Wilson: «en un sólo gramo de tierra, o sea, en menos de un puñado, viven cerca
de 10 mil millones de bacterias, pertenecientes hasta a 6 mil especies
diferentes» (La creación: cómo salvar la vida en la Tierra, 2008,
p. 26). Si eso es así en solo un puñado de tierra, imaginemos los trillones de
trillones de microorganismos que habitan en el subsuelo de la Tierra. Por eso
tienen razón James Lovelock y su grupo al afirmar que la Tierra es un
superorganismo vivo. No en el sentido de un animal inmenso, sino en el de un
sistema que se autorregula y que articula lo físico, lo químico y lo ecológico
de forma tan inteligente y sutil que siempre produce y reproduce vida. La llamó
Gaia, nombre griego para designar a la Tierra viva.
En
la naturaleza nada es superfluo. Con cierto sentido del humor escribió el Papa
Francisco en su encíclica “Sobre el Cuidado de la Casa Común” refiriéndose a
san Francisco, que este pedía a los frailes «que dejasen siempre en el convento
una parte del huerto para las hierbas silvestres», porque a su manera ellas
también alaban al Creador.
Debemos
cuidar de estos trabajadores anónimos que garantizan la fertilidad de los
suelos y son responsables de la inimaginable diversidad de los seres, de los
distintos frutos, de la variedad de flores, de la diversidad de las plantas y
también de la existencia de los seres humanos, en sus diferentes modos de ser
lo que son. Con los miles de millones de litros de agrotóxicos (sólo en Brasil
se vierten en el suelo cerca de 760 mil millones de litros) los amenazamos y
matamos. La humanidad es la primera especie en la historia de la vida, que
tiene ya 3,8 mil millones de años de duración, que se ha vuelto una fuerza
geofísica letal. Ella es el meteoro rasante, capaz de generar, por su falta de
cuidado y por la máquina de muerte que ha creado, las condiciones para
exterminar la vida visible y nuestra civilización. Habrá quien diga que con eso
se inauguró una nueva era geológica, el antropoceno. Pero a esos
microorganismos les es indiferente. Un naturalista, Jacob Monod, lanzó la idea
de que, debido al fracaso de nuestra especie, surgirá tal vez otro ser, capaz
de soportar el espíritu, que sea más amante de la vida. Consideremos estos
hechos: los pequeños organismos vivos y visibles como las hormigas totalizan
cerca de 10 mil billones y tienen un peso equivalente al de toda la población
humana de 7,5 mil millones de personas. Los insectos, por miles de millones,
son responsables de la polinización de las flores que, posteriormente, darán
frutos.
¿Quién
podría imaginar que una simple hierba silvestre de Madagascar proporcionaría
alcaloides que curan la mayoría de los casos de leucemia infantil aguda? ¿O que
un oscuro hongo de Noruega proporcionaría una sustancia que permite realizar el
trasplante de órganos? Más sorprendente aún: a partir de la saliva de las
sanguijuelas se ha desarrollado un disolvente que evita la coagulación de la
sangre en las cirugías.
Como
se deduce, todos los seres poseen primeramente un valor en sí mismos, por el
simple hecho de haber surgido a lo largo de millones de años de evolución y
enseguida poder ser generosamente útiles para su hermano o hermana, el ser
humano. Las especies consideradas “dañinas” que, en realidad, son silvestres,
enriquecen el suelo, limpian las aguas, polinizan la mayoría de las plantas con
flores. Sin ellos nuestra vida estaría sujeta a enfermedades y sería más breve.

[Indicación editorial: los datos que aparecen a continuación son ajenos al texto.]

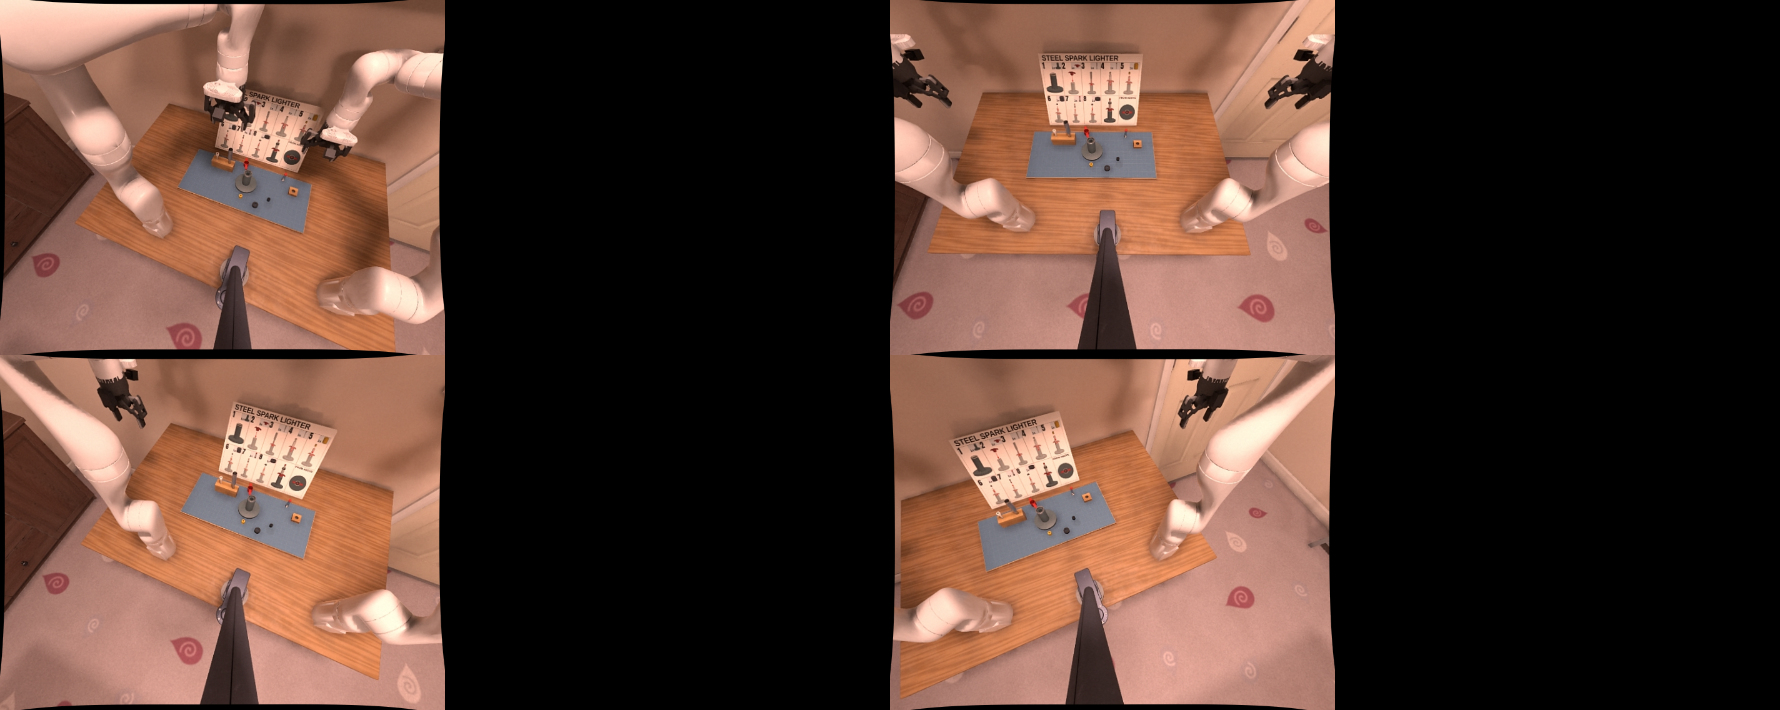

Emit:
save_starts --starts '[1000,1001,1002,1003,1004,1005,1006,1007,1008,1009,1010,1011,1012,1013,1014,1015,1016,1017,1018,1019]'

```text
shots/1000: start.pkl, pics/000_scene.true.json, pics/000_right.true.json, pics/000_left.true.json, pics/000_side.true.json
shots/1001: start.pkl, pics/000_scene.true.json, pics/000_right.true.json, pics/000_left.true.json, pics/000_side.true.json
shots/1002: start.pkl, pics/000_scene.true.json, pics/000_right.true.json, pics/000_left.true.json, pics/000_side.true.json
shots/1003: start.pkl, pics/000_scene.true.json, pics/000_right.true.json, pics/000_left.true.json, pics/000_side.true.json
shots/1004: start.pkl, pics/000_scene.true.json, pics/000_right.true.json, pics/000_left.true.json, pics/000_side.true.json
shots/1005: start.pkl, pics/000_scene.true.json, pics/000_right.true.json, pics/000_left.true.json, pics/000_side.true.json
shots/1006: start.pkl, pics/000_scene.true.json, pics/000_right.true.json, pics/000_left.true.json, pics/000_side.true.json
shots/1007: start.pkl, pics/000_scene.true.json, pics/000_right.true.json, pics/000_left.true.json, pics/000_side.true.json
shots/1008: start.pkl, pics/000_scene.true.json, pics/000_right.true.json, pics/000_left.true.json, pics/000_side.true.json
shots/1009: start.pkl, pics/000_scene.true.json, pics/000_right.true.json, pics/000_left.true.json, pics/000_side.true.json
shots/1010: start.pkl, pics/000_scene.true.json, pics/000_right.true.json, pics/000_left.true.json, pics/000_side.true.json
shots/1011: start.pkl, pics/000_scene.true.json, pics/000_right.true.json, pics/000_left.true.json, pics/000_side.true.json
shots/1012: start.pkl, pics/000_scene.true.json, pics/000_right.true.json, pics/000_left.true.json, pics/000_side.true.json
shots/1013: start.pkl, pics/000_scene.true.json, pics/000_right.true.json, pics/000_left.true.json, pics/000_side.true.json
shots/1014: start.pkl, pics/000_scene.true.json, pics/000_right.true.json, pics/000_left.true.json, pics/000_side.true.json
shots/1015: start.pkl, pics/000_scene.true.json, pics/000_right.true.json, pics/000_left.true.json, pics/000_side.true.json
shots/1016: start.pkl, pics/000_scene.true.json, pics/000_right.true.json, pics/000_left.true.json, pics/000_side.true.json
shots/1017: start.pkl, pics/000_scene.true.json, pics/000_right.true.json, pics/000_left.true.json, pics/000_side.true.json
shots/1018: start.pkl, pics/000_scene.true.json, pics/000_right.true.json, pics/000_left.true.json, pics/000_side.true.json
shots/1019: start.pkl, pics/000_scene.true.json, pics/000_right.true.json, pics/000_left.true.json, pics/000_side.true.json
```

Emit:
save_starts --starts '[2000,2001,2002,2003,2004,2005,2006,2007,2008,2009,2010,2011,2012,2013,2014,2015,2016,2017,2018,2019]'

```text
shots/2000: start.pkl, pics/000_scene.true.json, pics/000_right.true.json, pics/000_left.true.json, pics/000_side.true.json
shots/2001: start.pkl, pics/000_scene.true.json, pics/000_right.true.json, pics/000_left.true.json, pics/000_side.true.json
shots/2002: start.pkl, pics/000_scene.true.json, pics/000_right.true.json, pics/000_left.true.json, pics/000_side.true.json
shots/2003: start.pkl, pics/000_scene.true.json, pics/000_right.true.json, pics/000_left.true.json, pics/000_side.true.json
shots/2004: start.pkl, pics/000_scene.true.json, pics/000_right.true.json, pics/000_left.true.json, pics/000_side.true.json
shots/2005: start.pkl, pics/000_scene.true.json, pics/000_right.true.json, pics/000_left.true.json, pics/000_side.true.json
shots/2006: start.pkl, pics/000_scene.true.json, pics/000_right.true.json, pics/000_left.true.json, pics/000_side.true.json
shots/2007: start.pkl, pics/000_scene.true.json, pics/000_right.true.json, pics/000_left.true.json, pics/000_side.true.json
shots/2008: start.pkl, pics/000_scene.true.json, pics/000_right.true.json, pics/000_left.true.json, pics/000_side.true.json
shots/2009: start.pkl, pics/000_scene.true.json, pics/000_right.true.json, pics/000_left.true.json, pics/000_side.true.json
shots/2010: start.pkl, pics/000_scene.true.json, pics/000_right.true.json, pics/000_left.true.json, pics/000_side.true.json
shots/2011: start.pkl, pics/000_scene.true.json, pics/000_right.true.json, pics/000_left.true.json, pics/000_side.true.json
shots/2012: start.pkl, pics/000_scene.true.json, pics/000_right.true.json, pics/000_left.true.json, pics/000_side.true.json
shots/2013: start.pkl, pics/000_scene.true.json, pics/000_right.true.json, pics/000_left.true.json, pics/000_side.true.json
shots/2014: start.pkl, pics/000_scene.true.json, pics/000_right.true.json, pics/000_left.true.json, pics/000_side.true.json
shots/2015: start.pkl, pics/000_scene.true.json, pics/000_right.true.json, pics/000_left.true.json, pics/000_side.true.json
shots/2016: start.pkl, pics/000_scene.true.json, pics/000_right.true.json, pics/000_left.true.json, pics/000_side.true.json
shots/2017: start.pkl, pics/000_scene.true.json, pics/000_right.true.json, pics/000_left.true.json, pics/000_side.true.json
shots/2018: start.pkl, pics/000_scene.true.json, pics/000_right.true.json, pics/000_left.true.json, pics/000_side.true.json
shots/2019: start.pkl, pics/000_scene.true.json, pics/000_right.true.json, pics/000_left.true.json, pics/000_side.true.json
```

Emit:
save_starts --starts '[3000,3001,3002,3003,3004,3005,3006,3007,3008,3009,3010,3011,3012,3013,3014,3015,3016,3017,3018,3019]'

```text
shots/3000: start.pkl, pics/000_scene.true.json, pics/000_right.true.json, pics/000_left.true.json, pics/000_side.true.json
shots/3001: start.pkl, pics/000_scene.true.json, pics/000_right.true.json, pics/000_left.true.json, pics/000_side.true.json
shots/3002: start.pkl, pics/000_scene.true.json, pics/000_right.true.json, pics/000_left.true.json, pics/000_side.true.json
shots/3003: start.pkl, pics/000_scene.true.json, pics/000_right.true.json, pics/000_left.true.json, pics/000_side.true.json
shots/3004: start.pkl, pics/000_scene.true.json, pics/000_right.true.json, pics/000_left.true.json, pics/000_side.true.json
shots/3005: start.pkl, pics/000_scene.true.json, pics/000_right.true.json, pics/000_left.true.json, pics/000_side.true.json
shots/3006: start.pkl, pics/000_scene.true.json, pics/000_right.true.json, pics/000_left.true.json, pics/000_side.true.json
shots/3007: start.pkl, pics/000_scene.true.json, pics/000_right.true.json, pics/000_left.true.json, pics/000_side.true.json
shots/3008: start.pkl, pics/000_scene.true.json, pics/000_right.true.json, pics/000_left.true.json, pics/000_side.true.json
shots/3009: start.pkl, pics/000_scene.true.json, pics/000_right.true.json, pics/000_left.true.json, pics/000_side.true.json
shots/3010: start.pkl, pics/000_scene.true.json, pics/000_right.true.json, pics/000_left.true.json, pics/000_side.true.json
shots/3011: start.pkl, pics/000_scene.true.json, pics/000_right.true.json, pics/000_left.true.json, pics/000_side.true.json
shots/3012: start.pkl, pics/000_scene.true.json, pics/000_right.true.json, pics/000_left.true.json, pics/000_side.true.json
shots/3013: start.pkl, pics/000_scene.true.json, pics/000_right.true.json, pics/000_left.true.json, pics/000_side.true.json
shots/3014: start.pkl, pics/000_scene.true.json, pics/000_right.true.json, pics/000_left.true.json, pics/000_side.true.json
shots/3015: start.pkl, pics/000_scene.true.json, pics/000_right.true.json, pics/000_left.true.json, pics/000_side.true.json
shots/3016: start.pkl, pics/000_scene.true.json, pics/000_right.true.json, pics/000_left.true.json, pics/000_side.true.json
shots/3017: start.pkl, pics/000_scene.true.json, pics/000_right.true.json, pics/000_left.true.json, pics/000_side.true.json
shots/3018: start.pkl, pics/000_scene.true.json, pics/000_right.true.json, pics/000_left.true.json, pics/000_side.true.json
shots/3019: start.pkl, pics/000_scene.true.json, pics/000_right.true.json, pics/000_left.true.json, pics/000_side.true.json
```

Esa legión de microorganismos y minúsculos invertebrados, especialmente los
gusanos nematodos que constituyen las cuatro quintas partes de todos los seres
vivos de la Tierra, como nos afirman los biólogos, no están inútilmente y sin
cumplir su función en el proceso cosmogénico. Los necesitamos para sobrevivir.
Ellos no necesitan de nosotros.
San
Francisco pisaba el suelo suavemente con miedo de matar algún bichito. Nosotros
andamos atropellando, sin conciencia de que, escondidos en el subsuelo, hay
miembros de la comunidad de vida.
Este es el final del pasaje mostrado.